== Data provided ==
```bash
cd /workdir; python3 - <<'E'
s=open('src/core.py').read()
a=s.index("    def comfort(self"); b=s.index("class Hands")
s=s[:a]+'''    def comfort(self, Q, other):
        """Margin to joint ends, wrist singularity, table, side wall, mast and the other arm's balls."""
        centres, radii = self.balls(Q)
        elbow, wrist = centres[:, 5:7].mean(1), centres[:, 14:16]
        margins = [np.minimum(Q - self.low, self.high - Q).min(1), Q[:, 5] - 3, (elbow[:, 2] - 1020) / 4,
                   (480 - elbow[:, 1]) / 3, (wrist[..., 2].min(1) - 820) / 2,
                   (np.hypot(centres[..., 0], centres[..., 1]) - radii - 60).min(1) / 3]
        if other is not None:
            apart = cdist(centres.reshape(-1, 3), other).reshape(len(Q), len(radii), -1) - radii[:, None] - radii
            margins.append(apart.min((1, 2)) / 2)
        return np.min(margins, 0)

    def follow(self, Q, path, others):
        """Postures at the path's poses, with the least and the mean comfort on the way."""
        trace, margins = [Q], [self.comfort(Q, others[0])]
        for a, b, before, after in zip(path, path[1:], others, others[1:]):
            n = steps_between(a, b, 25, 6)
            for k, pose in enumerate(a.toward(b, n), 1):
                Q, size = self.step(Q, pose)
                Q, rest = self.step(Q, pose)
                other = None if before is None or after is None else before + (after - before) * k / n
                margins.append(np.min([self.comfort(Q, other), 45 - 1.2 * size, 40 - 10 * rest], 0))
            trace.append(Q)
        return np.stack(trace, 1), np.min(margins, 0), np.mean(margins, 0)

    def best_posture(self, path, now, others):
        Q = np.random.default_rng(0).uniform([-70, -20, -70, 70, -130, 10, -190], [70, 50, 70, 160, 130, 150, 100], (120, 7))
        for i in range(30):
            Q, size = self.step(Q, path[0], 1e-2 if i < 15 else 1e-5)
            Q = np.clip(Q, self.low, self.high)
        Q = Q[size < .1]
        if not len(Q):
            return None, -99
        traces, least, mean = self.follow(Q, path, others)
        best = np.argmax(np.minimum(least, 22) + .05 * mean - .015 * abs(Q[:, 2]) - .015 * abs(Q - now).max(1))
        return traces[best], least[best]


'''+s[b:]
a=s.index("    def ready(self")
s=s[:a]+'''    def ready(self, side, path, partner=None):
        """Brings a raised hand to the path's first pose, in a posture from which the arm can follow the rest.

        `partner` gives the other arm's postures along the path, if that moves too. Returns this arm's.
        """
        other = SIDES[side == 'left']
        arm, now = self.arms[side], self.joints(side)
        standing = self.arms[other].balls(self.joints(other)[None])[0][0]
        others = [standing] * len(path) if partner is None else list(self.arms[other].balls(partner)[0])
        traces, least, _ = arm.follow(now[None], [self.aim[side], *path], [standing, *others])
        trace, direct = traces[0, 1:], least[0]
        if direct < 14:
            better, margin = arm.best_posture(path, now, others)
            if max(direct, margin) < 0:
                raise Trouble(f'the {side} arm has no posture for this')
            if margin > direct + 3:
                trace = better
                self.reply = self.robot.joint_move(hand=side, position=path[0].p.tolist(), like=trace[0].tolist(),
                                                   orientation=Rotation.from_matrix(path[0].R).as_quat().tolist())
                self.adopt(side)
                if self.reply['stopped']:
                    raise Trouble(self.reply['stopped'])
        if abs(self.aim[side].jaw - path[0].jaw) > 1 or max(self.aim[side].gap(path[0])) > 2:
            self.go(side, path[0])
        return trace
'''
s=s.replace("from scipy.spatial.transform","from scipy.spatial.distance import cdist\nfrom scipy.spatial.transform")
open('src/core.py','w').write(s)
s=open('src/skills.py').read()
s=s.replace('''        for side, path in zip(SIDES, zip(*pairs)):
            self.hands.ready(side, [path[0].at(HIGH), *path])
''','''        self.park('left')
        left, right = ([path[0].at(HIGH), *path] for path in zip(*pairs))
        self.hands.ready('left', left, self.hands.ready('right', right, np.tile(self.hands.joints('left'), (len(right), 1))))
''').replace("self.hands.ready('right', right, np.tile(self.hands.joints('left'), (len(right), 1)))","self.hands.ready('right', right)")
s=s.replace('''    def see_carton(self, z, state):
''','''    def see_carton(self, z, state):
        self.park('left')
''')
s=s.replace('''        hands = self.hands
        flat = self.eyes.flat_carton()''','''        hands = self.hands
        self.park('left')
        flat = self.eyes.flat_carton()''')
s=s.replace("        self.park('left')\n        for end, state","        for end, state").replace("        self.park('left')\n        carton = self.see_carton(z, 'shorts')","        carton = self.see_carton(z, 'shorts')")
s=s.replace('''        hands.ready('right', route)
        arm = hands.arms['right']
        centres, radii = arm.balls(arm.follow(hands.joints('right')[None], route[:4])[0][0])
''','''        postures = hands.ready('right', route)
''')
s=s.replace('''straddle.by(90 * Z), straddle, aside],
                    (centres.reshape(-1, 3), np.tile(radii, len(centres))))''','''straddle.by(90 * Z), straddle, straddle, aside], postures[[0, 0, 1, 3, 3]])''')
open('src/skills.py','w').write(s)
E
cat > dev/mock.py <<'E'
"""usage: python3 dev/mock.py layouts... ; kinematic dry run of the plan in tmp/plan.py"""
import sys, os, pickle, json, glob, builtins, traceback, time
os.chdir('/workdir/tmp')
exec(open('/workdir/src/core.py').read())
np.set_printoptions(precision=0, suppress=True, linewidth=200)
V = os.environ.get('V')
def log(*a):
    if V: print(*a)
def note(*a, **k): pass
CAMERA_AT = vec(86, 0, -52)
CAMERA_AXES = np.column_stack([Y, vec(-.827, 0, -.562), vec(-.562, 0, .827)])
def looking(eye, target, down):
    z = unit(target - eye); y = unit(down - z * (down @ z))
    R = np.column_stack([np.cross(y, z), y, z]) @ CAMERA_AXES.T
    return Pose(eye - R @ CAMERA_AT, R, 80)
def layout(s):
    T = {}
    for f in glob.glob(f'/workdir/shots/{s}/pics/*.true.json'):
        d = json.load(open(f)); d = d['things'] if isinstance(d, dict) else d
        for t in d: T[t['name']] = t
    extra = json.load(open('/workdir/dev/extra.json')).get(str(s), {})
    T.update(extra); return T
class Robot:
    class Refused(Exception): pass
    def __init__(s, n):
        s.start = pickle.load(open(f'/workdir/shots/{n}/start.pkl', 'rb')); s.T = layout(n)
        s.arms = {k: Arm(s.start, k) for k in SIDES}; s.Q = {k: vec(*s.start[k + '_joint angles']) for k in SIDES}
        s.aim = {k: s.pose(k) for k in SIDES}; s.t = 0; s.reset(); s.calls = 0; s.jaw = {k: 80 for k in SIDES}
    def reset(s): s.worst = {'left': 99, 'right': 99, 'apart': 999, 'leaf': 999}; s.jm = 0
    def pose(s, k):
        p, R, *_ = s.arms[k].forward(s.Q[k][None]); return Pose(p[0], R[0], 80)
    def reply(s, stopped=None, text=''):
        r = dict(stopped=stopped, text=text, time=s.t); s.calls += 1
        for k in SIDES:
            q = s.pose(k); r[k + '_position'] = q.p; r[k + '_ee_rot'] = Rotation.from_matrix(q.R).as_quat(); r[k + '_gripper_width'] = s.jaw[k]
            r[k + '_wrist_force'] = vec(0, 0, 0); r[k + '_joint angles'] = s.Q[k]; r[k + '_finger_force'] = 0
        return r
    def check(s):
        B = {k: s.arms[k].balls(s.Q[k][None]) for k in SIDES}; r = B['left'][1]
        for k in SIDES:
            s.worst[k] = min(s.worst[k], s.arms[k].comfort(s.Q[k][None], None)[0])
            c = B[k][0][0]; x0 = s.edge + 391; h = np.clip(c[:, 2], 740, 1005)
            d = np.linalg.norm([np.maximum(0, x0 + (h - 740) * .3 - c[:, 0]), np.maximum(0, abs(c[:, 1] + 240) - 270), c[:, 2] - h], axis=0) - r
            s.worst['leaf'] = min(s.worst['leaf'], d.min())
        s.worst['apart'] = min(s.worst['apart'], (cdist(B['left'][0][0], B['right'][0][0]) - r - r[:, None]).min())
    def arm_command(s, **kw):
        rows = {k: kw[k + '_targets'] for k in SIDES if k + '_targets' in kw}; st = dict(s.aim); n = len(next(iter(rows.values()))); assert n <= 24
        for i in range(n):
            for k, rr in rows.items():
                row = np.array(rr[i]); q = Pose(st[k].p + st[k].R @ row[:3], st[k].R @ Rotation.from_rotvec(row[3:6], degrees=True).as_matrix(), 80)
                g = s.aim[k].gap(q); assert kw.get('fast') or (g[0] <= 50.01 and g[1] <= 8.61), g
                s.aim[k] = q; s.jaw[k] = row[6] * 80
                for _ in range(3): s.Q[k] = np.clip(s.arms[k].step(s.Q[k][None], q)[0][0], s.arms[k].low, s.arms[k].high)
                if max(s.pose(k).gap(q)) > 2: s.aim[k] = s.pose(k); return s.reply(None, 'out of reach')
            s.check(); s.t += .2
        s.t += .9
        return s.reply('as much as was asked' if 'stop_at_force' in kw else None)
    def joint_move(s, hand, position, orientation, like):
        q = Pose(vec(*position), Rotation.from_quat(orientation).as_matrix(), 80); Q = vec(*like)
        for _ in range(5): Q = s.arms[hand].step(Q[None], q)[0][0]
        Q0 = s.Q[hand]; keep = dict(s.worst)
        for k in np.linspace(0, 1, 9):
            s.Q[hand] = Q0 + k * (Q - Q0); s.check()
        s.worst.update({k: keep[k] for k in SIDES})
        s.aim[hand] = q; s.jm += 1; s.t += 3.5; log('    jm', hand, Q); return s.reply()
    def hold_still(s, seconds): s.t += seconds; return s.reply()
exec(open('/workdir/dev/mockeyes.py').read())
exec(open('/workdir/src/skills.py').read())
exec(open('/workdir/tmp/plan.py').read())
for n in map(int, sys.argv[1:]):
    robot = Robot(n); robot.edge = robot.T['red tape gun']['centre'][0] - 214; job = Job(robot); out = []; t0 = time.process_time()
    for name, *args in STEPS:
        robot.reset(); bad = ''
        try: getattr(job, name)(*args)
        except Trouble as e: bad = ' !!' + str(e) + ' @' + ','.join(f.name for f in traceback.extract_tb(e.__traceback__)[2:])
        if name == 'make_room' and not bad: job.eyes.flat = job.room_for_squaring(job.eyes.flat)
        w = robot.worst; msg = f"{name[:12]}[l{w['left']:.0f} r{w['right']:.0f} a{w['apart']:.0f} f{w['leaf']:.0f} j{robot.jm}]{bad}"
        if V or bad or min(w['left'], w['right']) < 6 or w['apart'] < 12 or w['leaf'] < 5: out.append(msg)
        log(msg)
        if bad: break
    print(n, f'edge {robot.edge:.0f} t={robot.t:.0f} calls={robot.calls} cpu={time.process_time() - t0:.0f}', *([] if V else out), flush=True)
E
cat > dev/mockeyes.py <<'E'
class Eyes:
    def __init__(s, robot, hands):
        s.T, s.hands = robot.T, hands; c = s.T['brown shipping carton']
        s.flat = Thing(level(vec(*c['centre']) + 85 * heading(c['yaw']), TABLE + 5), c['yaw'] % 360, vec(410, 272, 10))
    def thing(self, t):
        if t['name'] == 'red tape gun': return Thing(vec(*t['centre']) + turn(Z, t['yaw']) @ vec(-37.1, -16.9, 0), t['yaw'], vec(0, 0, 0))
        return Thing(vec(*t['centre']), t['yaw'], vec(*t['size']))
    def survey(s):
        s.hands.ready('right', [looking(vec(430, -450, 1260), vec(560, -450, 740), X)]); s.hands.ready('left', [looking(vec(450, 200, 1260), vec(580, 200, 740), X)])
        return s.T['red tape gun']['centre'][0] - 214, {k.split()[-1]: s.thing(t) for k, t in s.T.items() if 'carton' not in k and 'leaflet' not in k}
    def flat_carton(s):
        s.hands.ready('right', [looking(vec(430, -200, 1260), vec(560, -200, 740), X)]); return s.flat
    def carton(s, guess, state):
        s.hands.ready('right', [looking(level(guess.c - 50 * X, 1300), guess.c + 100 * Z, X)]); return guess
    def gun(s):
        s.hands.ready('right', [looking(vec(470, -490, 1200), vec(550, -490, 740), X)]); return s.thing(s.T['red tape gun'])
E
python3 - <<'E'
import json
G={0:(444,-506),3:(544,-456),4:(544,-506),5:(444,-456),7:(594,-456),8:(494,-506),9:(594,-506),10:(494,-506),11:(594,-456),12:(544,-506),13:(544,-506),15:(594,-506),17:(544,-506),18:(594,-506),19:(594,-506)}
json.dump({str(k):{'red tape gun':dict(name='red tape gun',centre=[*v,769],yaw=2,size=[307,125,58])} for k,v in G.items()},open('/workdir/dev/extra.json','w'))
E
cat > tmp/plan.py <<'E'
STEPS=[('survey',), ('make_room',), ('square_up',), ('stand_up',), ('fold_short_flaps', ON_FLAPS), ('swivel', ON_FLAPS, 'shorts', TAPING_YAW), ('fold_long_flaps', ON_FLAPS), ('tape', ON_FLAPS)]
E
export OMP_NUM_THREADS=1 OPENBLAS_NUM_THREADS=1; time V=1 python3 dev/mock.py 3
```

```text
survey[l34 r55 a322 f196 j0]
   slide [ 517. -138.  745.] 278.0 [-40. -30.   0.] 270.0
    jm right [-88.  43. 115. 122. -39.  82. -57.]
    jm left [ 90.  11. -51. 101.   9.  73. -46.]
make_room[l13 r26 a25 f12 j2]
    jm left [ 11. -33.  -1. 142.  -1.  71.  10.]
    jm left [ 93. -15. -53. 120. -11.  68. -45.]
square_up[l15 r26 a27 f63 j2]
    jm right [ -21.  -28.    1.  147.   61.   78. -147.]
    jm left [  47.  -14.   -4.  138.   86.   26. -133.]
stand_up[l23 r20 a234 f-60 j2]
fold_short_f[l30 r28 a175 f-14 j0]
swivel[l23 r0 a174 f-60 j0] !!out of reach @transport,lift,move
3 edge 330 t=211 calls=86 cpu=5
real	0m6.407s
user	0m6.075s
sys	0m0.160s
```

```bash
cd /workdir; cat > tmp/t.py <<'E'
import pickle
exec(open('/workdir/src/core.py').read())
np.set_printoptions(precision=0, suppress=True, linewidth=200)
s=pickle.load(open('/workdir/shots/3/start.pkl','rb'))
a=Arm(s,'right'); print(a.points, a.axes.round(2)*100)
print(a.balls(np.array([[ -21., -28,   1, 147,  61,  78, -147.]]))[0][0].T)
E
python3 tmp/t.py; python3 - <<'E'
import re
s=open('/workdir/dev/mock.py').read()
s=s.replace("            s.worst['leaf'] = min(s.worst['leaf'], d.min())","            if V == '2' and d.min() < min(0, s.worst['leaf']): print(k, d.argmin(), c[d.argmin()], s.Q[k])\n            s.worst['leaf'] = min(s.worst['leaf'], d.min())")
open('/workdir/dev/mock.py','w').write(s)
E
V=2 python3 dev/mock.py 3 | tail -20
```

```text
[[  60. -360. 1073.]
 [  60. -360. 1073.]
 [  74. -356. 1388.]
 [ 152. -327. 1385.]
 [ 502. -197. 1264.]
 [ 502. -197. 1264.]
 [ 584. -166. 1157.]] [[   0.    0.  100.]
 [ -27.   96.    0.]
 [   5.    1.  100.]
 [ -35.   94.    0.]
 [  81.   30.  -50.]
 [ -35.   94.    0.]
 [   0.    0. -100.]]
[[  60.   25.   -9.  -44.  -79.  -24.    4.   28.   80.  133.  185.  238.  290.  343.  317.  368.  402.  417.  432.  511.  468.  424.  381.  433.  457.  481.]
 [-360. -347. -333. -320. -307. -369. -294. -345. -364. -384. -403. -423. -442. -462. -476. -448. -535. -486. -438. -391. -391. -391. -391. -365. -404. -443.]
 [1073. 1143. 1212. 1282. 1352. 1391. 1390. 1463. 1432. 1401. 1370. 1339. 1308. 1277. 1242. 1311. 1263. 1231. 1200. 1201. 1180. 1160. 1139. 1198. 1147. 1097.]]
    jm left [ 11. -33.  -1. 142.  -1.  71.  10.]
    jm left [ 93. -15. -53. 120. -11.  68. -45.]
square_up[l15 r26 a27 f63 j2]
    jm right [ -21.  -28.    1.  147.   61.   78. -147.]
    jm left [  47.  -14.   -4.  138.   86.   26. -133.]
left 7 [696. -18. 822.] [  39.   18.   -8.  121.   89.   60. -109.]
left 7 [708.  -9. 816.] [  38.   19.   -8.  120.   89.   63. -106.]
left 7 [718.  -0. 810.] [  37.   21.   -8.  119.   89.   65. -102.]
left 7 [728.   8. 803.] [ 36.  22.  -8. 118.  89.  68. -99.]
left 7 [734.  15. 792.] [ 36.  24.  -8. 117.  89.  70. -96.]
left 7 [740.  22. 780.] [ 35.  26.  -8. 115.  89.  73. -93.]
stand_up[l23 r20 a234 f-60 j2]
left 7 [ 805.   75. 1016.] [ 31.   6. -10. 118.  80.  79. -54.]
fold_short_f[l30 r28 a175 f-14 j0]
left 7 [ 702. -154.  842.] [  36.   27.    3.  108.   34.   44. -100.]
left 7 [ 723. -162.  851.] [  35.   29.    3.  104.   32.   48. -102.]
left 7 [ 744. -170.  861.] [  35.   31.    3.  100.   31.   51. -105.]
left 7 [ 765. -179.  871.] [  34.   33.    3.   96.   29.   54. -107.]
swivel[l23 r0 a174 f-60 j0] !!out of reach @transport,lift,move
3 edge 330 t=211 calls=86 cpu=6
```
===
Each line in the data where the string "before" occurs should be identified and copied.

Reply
        for a, b, before, after in zip(path, path[1:], others, others[1:]):
                other = None if before is None or after is None else before + (after - before) * k / n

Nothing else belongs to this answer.